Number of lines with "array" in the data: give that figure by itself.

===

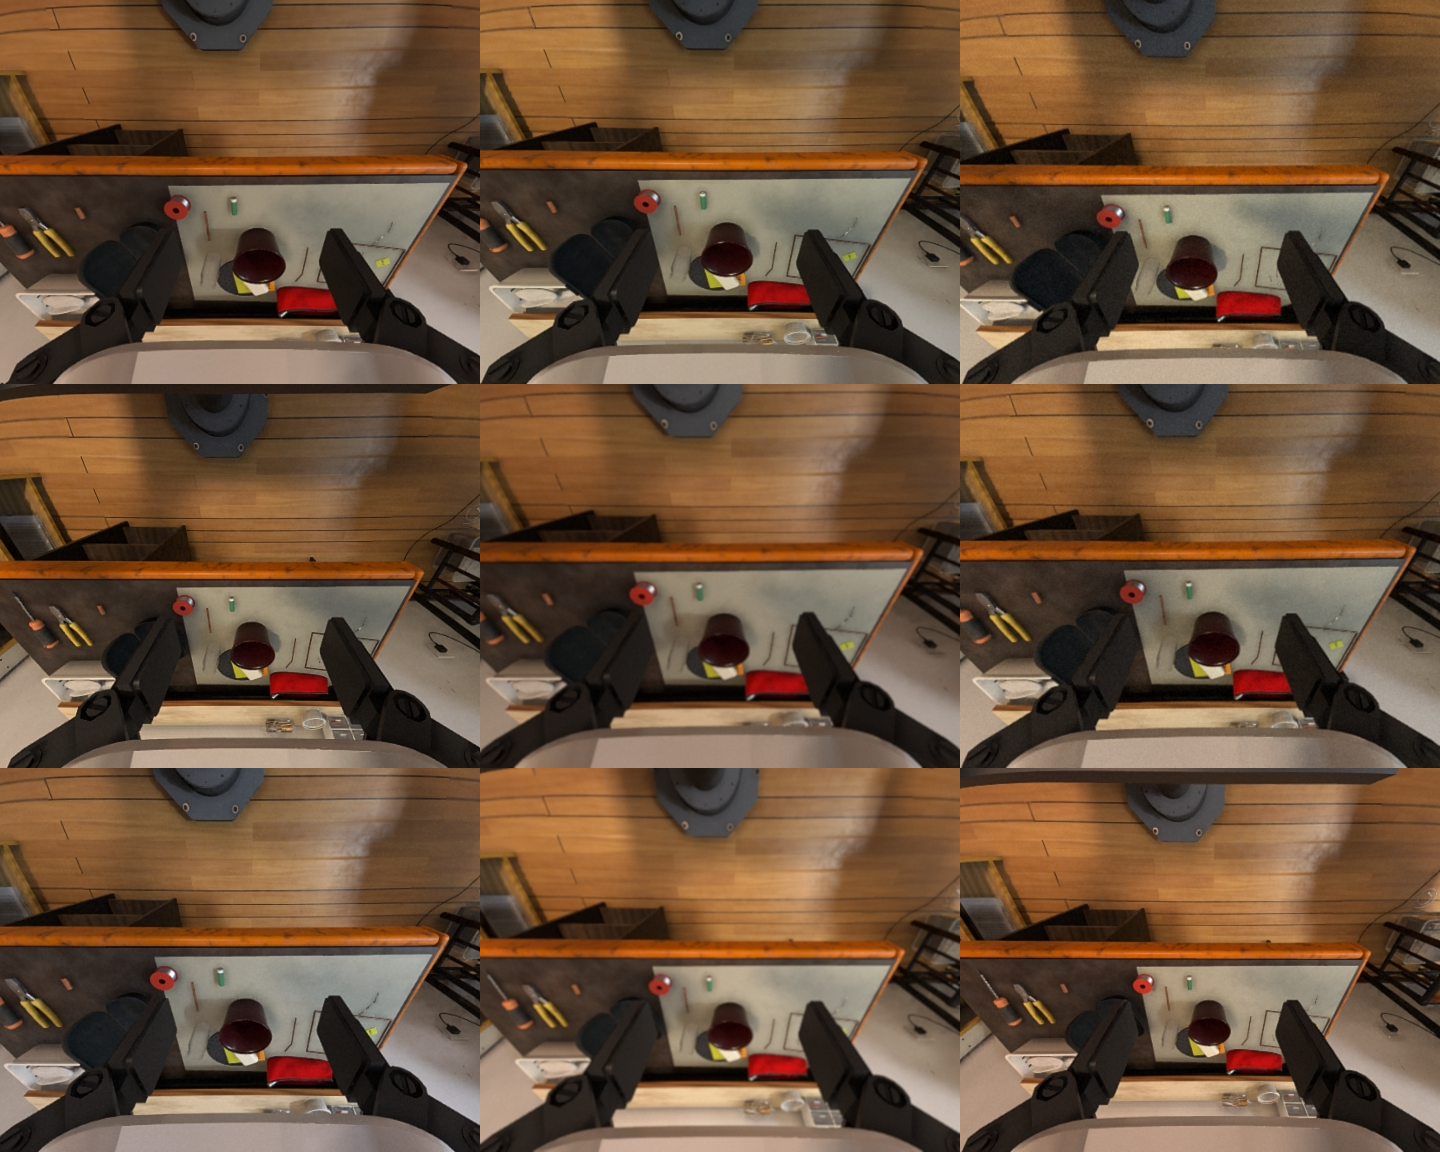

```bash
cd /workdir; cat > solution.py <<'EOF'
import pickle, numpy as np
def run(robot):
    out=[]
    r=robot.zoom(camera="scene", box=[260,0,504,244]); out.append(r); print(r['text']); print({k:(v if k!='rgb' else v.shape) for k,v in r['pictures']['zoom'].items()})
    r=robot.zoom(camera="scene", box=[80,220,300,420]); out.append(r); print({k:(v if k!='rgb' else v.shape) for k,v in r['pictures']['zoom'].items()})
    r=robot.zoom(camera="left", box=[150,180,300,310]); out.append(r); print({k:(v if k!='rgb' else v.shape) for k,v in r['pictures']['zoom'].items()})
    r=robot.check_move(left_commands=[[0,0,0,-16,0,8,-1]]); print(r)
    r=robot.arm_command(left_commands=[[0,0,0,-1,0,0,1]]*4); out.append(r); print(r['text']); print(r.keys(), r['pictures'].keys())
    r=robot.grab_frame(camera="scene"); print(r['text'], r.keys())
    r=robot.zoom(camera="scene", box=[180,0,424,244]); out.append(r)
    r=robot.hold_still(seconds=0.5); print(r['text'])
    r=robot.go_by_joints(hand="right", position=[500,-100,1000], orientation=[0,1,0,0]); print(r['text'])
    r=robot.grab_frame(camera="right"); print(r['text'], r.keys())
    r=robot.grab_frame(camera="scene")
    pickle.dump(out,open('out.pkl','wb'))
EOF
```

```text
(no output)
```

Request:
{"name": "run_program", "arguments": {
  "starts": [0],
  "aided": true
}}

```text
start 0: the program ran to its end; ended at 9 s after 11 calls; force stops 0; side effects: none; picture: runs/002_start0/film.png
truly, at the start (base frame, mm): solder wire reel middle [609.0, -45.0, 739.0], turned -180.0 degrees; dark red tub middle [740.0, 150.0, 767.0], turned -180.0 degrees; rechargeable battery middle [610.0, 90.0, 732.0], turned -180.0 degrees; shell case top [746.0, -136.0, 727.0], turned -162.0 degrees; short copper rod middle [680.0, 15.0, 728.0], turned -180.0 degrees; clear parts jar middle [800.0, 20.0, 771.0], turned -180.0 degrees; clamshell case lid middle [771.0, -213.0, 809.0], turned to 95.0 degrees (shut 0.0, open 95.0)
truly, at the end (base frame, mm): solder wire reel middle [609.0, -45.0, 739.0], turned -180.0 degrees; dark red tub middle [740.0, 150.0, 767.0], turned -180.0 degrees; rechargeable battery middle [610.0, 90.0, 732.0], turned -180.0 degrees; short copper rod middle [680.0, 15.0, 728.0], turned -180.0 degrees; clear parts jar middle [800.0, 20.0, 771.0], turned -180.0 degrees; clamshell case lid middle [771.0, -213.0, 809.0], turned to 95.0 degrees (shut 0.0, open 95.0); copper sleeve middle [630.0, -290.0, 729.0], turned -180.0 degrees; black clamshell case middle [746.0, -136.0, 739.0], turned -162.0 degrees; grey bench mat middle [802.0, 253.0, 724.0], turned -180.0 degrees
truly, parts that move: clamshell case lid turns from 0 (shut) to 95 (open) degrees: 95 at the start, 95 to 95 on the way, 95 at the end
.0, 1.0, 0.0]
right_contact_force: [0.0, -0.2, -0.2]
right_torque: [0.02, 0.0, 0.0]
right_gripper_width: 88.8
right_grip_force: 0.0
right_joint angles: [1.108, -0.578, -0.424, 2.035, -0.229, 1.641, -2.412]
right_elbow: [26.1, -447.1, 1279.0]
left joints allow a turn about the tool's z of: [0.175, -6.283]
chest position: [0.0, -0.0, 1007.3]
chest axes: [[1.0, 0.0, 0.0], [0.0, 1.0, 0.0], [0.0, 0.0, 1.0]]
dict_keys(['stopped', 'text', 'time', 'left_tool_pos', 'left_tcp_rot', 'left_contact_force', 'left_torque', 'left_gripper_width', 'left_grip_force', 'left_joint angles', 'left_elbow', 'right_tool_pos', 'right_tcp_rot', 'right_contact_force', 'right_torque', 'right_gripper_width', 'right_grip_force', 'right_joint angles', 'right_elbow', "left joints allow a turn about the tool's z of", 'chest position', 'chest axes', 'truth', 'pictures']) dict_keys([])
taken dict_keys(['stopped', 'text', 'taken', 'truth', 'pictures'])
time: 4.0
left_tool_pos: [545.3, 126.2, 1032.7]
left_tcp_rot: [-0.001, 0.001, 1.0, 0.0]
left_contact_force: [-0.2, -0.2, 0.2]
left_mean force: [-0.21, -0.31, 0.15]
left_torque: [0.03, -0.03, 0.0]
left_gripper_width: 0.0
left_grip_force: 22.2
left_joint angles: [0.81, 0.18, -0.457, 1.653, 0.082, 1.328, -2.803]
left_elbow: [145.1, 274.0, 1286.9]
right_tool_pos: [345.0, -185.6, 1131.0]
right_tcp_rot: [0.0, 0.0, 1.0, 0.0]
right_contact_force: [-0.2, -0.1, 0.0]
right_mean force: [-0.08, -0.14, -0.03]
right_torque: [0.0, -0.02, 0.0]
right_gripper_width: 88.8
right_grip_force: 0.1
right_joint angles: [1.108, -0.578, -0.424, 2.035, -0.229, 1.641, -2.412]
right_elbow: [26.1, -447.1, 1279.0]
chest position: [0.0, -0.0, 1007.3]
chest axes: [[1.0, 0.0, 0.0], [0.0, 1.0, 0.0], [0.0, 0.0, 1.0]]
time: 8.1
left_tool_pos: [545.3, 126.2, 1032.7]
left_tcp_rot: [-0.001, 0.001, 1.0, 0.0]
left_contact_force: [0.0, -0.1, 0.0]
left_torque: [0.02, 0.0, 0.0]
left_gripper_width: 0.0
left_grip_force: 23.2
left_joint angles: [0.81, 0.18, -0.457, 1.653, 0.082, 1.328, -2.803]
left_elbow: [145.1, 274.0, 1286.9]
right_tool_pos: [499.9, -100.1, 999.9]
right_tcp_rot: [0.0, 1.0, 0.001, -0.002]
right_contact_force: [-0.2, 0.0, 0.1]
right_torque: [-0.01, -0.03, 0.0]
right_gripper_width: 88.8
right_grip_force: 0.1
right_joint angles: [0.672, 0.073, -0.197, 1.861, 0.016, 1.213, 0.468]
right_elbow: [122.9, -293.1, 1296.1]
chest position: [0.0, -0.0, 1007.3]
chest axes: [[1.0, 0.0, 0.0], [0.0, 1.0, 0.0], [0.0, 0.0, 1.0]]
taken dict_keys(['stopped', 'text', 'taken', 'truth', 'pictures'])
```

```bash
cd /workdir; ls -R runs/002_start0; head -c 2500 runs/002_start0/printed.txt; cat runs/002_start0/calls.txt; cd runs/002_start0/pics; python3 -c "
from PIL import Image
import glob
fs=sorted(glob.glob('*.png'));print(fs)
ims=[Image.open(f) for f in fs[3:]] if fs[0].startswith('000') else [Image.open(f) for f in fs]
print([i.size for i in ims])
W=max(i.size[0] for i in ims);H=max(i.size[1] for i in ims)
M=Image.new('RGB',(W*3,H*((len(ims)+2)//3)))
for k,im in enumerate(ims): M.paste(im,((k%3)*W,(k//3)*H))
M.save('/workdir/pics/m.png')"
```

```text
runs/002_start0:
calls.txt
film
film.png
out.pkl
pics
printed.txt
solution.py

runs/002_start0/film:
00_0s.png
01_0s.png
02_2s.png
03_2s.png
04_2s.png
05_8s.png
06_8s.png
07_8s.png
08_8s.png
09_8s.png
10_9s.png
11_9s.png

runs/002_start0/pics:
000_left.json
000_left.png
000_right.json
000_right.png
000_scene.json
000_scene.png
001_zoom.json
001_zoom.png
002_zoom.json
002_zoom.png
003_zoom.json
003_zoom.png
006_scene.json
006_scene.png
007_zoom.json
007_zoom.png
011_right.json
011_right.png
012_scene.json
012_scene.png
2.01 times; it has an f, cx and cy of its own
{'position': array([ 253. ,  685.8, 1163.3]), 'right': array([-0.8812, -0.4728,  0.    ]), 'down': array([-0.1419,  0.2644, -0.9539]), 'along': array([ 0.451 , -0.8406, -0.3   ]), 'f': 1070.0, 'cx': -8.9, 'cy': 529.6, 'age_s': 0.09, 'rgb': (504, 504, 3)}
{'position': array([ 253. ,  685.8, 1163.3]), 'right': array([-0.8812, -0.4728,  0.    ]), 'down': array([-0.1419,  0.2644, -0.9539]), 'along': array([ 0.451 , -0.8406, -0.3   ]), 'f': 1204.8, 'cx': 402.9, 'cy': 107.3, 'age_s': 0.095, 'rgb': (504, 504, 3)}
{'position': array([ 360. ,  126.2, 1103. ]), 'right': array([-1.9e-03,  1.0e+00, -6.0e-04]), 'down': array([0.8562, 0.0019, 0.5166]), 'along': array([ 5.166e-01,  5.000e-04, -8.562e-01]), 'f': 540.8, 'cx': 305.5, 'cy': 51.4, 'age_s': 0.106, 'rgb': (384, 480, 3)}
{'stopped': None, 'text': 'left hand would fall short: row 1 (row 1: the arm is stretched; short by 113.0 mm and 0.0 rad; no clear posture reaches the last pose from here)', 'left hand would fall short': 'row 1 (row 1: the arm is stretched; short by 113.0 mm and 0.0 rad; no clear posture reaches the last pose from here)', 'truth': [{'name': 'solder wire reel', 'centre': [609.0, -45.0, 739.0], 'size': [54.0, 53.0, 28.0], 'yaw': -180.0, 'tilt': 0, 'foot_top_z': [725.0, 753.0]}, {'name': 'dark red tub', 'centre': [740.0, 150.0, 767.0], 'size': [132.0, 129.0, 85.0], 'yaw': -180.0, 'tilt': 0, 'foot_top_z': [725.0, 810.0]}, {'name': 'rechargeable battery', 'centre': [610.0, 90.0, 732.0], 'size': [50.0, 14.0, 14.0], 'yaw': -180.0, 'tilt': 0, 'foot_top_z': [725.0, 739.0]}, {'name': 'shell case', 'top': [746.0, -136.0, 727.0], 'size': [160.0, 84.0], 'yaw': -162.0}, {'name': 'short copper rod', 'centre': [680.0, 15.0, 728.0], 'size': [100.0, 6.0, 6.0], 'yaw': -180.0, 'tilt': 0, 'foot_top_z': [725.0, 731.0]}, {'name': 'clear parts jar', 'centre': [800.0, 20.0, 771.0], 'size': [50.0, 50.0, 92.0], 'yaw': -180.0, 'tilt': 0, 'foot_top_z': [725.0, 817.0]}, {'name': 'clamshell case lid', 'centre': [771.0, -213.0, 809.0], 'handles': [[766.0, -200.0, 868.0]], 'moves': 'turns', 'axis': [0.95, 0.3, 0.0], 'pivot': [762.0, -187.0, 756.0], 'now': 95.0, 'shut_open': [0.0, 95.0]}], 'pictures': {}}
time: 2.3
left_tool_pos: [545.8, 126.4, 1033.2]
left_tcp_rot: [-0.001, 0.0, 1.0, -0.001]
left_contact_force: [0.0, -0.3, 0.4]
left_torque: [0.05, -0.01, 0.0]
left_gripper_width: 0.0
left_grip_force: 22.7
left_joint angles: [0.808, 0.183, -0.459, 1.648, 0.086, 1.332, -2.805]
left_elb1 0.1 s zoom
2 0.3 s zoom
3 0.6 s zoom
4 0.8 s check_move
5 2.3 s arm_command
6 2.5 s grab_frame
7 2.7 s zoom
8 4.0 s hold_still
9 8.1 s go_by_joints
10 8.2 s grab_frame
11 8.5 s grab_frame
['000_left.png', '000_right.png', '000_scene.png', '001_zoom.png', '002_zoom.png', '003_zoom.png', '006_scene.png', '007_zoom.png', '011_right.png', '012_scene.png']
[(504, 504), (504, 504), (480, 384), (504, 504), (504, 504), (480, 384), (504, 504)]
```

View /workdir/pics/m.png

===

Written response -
3